К концу романа Гусман-плут исправляется и становится нравственным автором мемуаров. Должны ли мы ему верить? Он уже не раз пытался исправиться. Быть может, это очередная и, пожалуй, самая тонкая плутня – на сей раз с читателем? Или к богатому комплекту пороков прибавилось на старости лет еще иезуитское ханжество? Мы помним, как незадолго до ареста Гусман умудрился заставить и духовника, и всю Севилью поверить в его святость. Читателю нелегко представить себе добродетельную старость матерого плута, который предательством добыл себе свободу. Пошлый передний план – его конец – также уходит в перспективу. Как он переходит во второй план, мы не видим. Это происходит в таинственных недрах души, куда не проникает никакой свет анализа. Как параллельные линии, которые встречаются лишь в бесконечности, оба Гусмана как-то живут всю жизнь рядом, в каждой главе, но лишь под конец благочестивый Гусман, с помощью благодати, задушил чувственного Гусмана – надо верить в благодать!

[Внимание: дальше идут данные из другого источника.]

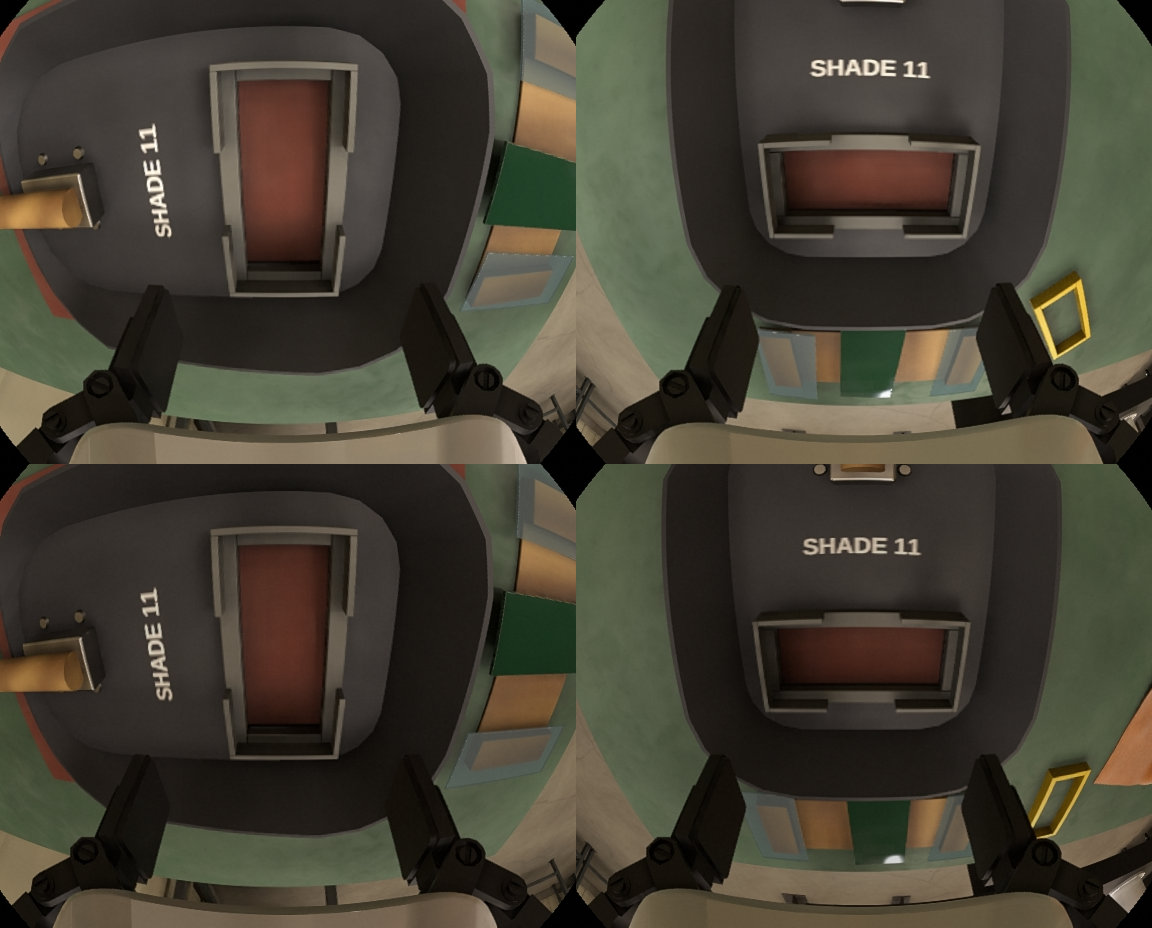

Действие завершается в неопределенной дали (плутовской роман часто остается незаконченным). Лица выступают из мглы; плут Гусман исчезает во мраке времен, там преображается, и оттуда уже звучит голос разумного Гусмана. Психология образа – неясная в контурах, мнимоглубинная, незавершенная, как в «открытой» композиции барочной живописи.